Risk thresholds are well established. Levels below 75 nmol/L are considered low risk, 75 to 125 nmol/L falls into a gray zone, and anything at or above 125 nmol/L (roughly 50 mg/dL) places you in the high-risk category. People in that top range need more aggressive management of every other risk factor they can control: cholesterol, blood pressure, weight, and physical activity. A family history of heart disease before age 55 in a father or brother, or before age 65 in a mother or sister, is a practical signal that genetic factors may be at play.
How Doctors Detect Early Disease
Because plaque can build up for decades before symptoms appear, screening tools help identify disease before a heart attack occurs. One of the most informative is a coronary calcium scan, a quick CT scan that detects calcified plaque in your coronary arteries and produces a numerical score.
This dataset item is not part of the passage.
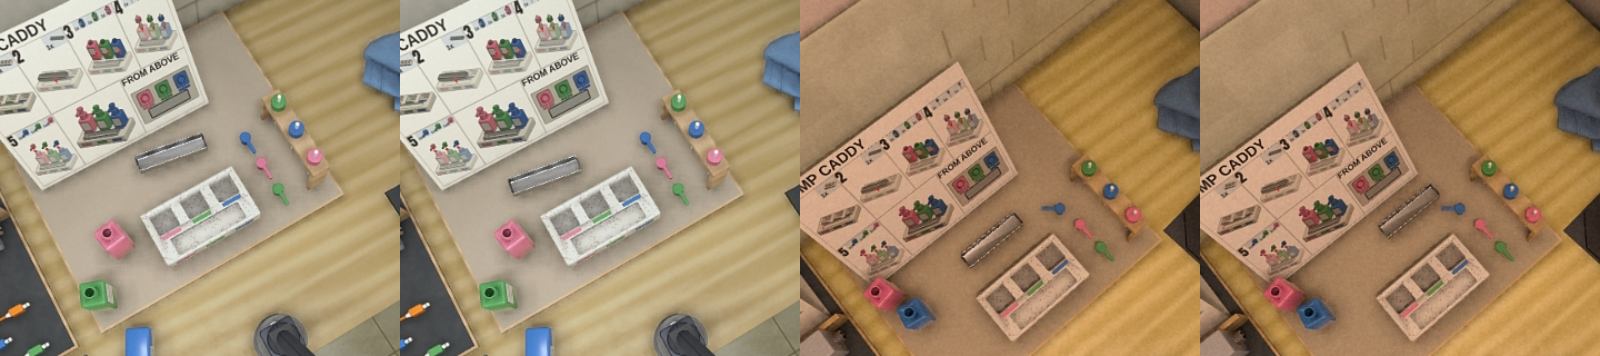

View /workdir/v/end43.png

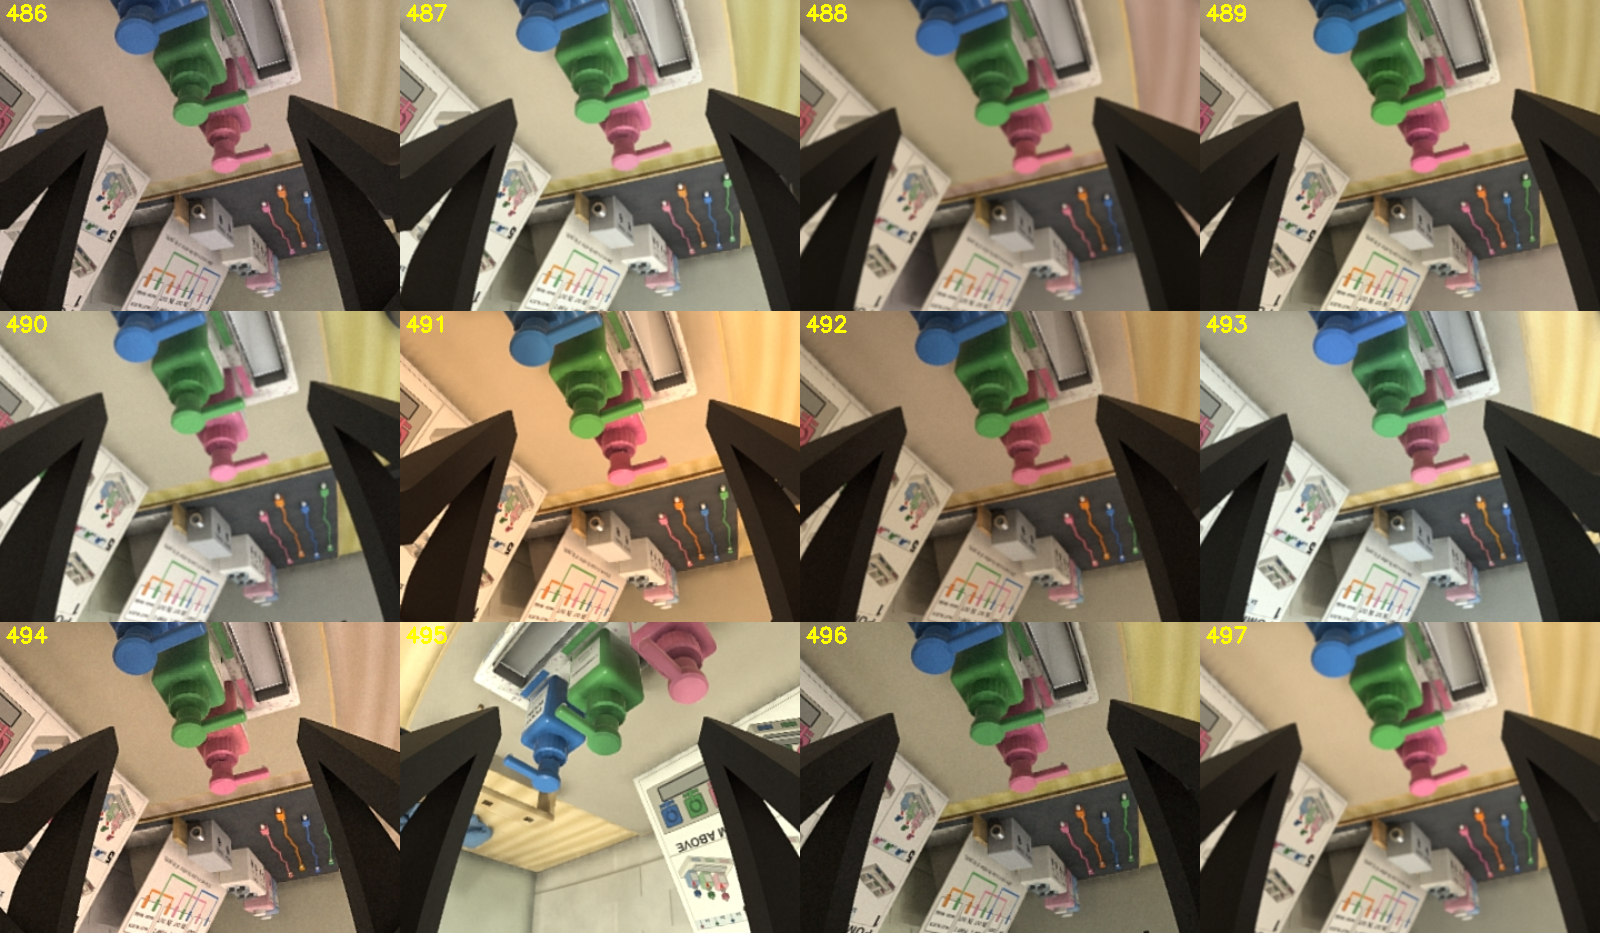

- Score of 0: No calcium detected. This suggests a low chance of heart attack in the coming years.
- Score of 100 to 300: Moderate plaque deposits. This range carries a relatively high risk of a heart attack or other cardiac event within 3 to 5 years.
- Score above 300: More extensive disease with a higher heart attack risk.
A calcium score doesn’t capture every type of dangerous plaque, since soft, non-calcified plaques can also rupture. But a score of zero is powerfully reassuring, and a high score can motivate the kind of lifestyle changes and medical treatment that slow or stop progression. Your doctor may also assess risk through blood lipid panels, blood pressure readings, CRP levels, and lipoprotein(a) testing, especially if you have a strong family history.